In Director's Cut, Madison Glenn, mayor of Santa Rita, again faces a dead body and a mysterious set of events that she helps to untangle. This is the 3rd of the Madison Glenn novels, and is an entertaining enough read. Glenn is a fairly likable character, though sometimes it is a little hard to believe that we've really gotten inside of a woman's head. I think the novel would be a whole lot better if it were written in third person rather than first, but that may just be my own personal pet peeve. (That said, I like first person books just fine most of the time. I wasn't crazy about it for this book/character.)

Maddy's cousin Catherine provides an interesting character to follow in the development of the book. She's enigmatic, in her way, and it's kind of fun to watch all of the star-struck characters as they interact with the young acting phenom. That is, to me, the aspect of the novel that made me smile from time to time.

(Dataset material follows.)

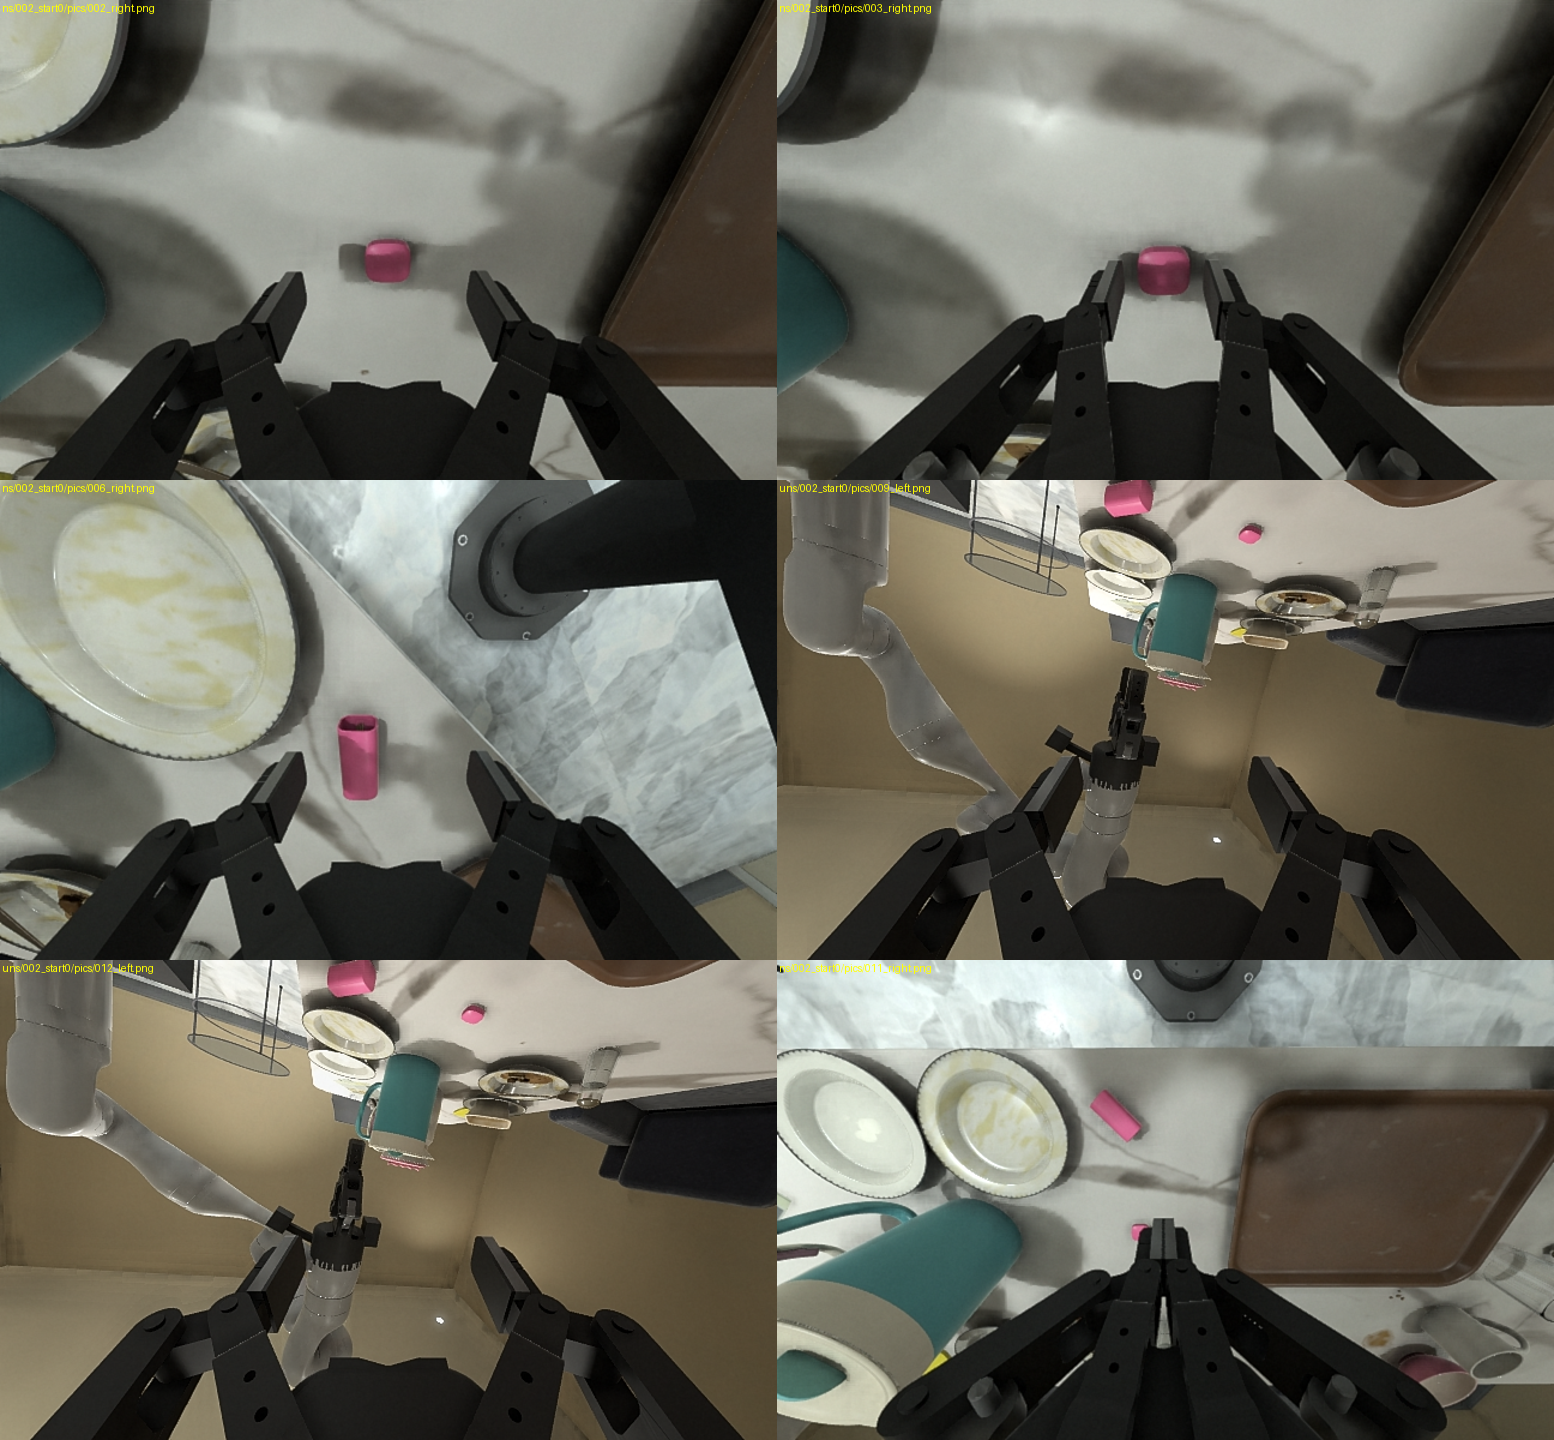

I would not call Director's Cut great, by any standard. But I did enjoy it. It kept me interested enough that I finished it in a couple of sittings, enjoying the unfolding of the story. But it was a little sloppy at the end, I thought. It was fun to see Maddy get challenged a little in her personal relationships, and I think that is something most readers who have followed her story in earlier novels would enjoy reading. Sadly, I'm not one of those who has read the earlier books, so I wasn't particularly interested in how her love life played out, but I did like seeing her interact with the various friends she has in her small town Californian paradise. I thought that part of the book was pretty well handled.

All in all, I would say Director's Cut is a fun way to spend a lazy afternoon, and I'll be happy to pass it along to friends to read too.